Ее слова похоже его покоробили — он кисло поморщился и взял бутылку с шампанским.
— Мы как-то сбились на политику. — сказал он и стал открывать, бутылку. — Это потому, что на сухую. У меня во рту пересохло. Я хочу этот первый бокал выпить с вами вдвоем и без свидетелей. За ваше очарование, за красоту, которую я встретил, возможно, впервые за последние двадцать лет, встретил случайно и был сражен, за ваше счастье, которого вы достойны, за будущее. — Он дотронулся своим искристым бокалом до ее бокала, хрусталь высек приятный звон. Он выпил лихо и до дна. А Таня лишь пригубила и поставила свой бокал на стол, заметив:
— А как же «Амаретто»?
— Да сколько можно ждать, когда стол накрыт, как сказал Антон Павлович Чехов. А между прочим, шампанское «Амаретто» не помеха, вполне совместимо. Но вы не пьете. Почему?
— Я не любительница шампанского.
— Тогда откроем «Хванчкару»… — И он потянулся к бутылке с вишневой этикеткой. — Лучше подождем…
— ?
— «Амаретто», — улыбнулась она.
Таню удивила и озадачила такая бурная атака, выходящая за рамки приличия, дифирамбы Ярового ее уже не забавляли, скорее бы возвращался Евгений, хотя не было уверенности, что в присутствии мужа гость умерит свой пыл.
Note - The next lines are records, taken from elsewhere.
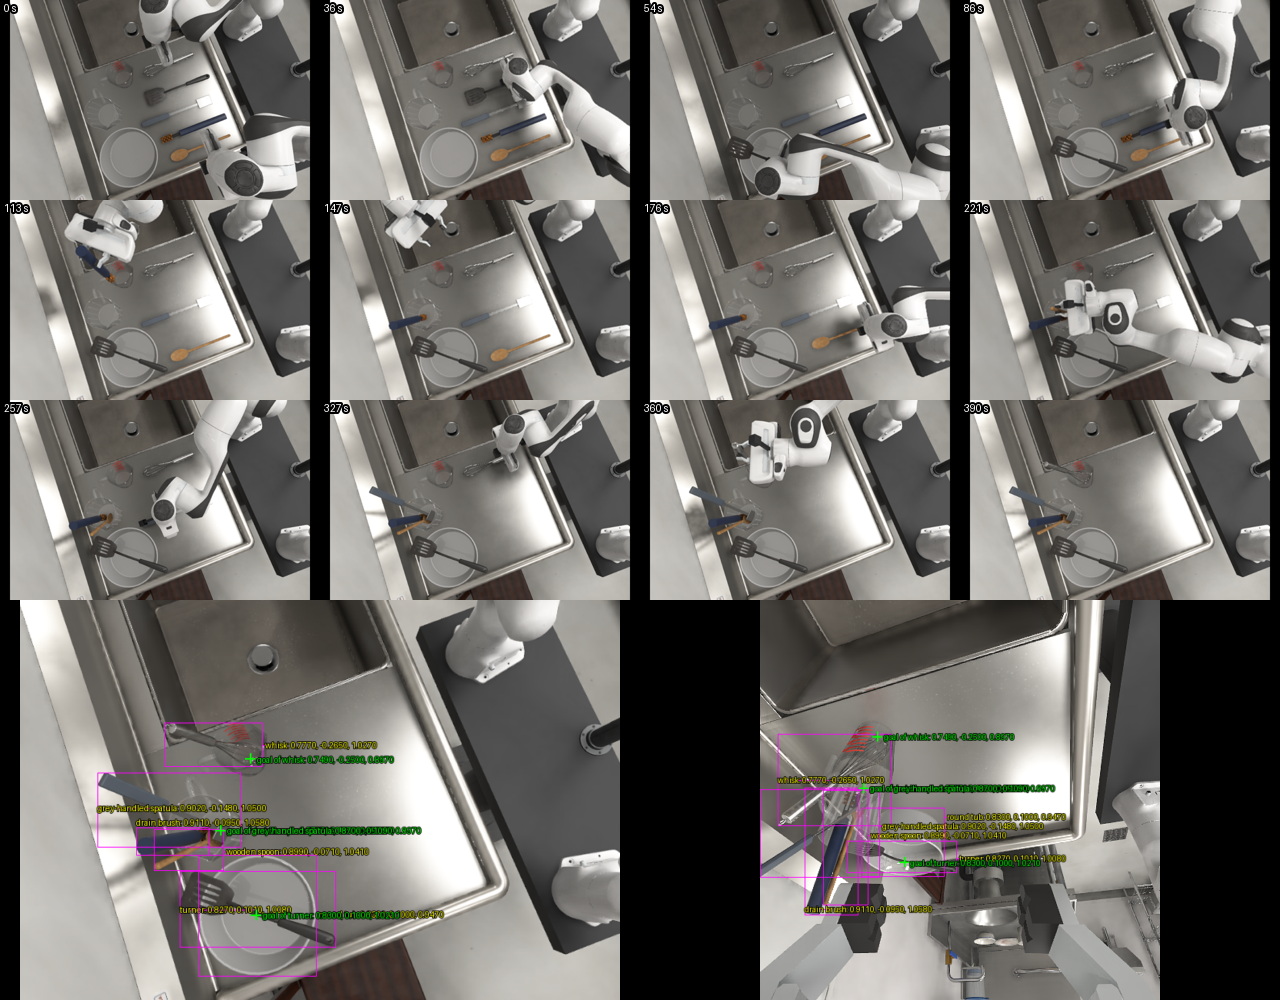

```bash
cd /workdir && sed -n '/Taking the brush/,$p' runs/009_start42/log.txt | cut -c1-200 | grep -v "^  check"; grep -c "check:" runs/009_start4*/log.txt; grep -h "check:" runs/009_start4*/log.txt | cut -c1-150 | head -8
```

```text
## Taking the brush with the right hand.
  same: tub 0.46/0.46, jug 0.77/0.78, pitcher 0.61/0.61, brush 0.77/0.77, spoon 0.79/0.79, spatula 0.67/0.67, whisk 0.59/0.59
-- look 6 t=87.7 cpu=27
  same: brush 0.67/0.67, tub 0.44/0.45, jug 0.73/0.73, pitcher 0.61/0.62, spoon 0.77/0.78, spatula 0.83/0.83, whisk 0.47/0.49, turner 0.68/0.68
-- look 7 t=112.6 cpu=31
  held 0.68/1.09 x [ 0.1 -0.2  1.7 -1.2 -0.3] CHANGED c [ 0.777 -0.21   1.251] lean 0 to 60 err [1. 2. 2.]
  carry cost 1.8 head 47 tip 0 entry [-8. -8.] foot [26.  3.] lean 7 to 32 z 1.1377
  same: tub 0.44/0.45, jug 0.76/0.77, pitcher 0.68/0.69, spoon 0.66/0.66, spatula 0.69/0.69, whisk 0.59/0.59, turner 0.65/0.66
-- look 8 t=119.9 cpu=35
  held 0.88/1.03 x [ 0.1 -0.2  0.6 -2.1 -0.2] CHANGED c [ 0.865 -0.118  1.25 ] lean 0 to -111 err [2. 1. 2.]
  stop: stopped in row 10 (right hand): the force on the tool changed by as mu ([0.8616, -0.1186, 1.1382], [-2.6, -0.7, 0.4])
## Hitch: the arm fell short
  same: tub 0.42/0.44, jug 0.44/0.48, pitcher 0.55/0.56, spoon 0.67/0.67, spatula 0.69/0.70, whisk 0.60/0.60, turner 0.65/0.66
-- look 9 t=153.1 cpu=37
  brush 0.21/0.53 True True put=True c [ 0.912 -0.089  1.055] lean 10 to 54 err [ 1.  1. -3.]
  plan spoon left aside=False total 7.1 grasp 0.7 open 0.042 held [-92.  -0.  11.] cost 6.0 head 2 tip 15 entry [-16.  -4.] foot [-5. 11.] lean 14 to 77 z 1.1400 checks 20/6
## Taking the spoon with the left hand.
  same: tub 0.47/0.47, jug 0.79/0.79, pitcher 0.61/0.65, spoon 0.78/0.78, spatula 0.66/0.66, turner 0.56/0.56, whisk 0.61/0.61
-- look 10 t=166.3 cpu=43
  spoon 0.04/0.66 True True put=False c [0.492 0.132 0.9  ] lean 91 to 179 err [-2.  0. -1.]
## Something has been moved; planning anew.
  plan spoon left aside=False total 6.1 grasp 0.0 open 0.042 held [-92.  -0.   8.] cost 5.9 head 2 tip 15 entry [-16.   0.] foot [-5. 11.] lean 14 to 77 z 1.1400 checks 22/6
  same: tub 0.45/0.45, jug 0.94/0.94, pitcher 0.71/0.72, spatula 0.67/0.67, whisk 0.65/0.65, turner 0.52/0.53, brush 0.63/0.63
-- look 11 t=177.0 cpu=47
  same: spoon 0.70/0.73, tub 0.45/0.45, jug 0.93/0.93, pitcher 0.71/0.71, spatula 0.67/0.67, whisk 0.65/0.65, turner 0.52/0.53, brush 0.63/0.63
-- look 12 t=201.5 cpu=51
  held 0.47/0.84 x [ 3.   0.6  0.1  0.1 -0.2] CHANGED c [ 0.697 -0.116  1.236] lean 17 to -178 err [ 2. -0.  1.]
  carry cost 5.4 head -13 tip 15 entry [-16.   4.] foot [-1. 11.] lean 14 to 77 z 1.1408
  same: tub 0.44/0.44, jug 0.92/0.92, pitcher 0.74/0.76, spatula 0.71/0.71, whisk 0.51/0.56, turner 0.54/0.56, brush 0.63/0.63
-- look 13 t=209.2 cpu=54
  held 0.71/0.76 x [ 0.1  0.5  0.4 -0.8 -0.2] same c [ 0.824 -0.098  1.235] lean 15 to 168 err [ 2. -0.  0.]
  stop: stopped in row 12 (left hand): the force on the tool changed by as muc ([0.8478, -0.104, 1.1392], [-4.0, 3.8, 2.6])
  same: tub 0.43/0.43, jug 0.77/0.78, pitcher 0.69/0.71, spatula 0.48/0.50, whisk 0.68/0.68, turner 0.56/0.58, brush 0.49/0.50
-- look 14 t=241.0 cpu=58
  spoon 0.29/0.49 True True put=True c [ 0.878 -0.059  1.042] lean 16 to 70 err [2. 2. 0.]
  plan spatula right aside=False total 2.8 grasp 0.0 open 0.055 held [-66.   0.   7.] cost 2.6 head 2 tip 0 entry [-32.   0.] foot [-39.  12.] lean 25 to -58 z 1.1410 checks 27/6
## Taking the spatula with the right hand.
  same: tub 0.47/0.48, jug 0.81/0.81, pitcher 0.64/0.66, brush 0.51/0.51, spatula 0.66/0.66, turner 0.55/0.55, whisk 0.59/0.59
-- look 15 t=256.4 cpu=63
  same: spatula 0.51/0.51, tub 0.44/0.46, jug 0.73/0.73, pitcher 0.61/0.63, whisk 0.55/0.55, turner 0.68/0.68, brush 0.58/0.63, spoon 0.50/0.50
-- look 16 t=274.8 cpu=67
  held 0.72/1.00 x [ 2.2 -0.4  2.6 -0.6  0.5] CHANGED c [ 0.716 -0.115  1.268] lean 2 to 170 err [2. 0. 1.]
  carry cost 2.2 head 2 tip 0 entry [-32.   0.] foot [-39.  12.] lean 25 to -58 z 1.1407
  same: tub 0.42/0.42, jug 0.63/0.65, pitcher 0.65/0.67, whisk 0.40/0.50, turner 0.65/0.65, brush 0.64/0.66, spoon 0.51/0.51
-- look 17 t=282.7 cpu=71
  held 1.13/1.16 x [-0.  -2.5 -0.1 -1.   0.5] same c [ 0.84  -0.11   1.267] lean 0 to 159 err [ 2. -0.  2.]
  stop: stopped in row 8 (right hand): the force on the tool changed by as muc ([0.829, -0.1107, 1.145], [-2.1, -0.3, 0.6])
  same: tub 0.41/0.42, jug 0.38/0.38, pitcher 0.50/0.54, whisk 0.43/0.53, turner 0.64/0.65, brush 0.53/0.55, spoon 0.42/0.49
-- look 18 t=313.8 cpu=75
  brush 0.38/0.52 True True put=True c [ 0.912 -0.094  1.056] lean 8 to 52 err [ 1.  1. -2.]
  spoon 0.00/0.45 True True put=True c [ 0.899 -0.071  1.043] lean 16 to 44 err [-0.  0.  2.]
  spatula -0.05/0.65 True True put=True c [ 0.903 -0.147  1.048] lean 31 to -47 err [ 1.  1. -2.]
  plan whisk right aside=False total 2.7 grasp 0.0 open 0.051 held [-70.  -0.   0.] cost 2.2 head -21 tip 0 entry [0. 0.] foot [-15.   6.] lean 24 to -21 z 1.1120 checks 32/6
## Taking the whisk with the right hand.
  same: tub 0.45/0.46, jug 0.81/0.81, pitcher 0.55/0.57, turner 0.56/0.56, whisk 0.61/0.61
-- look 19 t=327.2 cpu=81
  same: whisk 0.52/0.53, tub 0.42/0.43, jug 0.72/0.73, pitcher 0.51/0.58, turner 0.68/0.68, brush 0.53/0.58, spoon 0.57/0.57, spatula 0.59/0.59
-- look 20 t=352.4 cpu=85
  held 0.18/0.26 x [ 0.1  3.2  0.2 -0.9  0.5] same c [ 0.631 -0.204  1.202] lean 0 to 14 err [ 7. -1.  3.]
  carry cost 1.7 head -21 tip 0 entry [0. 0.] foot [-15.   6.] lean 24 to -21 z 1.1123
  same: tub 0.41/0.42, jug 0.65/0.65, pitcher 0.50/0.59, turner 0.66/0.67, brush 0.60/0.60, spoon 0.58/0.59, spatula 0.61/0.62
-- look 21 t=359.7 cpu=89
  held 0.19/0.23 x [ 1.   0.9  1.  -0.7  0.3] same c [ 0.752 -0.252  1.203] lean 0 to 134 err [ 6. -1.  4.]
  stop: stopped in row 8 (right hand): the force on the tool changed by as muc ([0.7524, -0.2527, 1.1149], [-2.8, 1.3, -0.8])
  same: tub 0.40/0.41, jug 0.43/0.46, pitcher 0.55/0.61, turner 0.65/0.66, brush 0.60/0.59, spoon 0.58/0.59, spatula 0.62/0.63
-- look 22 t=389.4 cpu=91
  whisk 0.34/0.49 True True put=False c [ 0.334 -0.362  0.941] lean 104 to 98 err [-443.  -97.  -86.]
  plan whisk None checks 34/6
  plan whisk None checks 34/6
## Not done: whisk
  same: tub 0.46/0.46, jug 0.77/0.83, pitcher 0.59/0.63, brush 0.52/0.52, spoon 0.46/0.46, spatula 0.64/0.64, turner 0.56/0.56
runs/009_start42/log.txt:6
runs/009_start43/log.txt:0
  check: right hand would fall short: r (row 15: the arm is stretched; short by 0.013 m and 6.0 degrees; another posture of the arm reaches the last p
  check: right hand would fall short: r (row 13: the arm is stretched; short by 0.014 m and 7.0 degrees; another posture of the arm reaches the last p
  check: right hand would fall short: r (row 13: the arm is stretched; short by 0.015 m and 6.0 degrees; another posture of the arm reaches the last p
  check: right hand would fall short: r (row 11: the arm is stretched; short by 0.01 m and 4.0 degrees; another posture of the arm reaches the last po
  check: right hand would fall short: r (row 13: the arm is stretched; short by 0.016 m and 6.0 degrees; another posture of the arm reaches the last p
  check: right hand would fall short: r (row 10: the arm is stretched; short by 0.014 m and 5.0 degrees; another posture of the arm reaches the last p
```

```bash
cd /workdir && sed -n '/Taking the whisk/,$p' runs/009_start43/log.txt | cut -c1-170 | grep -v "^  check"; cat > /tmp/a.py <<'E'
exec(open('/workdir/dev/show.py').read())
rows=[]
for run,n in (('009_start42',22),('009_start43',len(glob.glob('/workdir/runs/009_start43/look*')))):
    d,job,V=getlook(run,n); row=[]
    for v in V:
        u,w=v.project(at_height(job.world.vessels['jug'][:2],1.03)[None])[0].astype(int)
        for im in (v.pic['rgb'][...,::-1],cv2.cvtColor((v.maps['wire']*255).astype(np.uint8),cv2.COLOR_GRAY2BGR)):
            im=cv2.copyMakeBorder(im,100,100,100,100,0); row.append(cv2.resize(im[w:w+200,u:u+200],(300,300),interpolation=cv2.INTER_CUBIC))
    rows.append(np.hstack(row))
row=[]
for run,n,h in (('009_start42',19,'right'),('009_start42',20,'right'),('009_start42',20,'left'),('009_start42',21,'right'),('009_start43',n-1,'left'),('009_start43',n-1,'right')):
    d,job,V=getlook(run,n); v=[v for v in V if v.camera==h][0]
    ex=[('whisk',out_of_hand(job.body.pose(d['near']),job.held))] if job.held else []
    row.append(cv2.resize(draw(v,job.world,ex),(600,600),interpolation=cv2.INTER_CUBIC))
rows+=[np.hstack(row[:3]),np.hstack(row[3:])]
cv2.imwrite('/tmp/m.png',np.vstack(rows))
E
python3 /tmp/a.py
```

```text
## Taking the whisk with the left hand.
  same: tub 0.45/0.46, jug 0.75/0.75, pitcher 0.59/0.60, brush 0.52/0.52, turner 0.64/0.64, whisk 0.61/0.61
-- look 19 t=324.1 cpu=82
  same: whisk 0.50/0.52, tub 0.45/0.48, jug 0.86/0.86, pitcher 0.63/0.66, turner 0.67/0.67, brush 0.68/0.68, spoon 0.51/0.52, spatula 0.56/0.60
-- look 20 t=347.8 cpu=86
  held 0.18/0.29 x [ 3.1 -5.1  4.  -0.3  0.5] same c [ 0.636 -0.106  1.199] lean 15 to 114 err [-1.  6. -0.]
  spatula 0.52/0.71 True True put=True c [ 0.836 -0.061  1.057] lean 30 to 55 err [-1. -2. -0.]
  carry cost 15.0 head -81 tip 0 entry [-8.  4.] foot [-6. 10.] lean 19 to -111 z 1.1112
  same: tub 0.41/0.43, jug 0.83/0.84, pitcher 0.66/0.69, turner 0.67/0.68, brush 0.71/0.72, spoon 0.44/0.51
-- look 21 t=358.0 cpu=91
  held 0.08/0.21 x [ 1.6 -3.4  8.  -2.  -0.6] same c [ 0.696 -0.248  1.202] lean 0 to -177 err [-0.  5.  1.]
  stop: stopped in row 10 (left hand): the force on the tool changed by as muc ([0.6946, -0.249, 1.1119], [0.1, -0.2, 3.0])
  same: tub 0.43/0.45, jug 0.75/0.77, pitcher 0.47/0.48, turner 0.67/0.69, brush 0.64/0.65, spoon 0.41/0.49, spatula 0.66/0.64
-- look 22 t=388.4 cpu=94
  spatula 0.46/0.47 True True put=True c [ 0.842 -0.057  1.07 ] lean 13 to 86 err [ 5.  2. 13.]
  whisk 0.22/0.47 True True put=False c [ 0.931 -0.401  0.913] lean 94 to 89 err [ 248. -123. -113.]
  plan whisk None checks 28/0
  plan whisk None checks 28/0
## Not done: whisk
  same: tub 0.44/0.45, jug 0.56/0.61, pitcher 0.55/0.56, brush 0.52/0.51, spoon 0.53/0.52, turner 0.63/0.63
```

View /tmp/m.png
Евгений явился без «Амаретто»: он был чрезмерно раздосадован, и Яровой даже попытался утешить его:
— Не огорчайся, мы с Татьяной Васильевной начали с Шампанского. И представь себе — оно не хуже «Амаретто». Присоединяйся к нам. — Он был преувеличенно возбужден, весел и суетлив. Открыл бутылку коньяка и налил в рюмку Евгения, — Мы тут пили за здоровье и счастье твоей очаровательной супруги, которую ты так долго скрывал от общества и которую держишь в черном теле. А этот тост я предлагаю выпить за тебя, Женя, за твое благополучие и успехи.
После второго бокала шампанского Яровой еще больше возбудился, овальное, упитанное лицо его зарделось, щелочки глаз излучали благодушную веселость, он стал покладист и говорлив.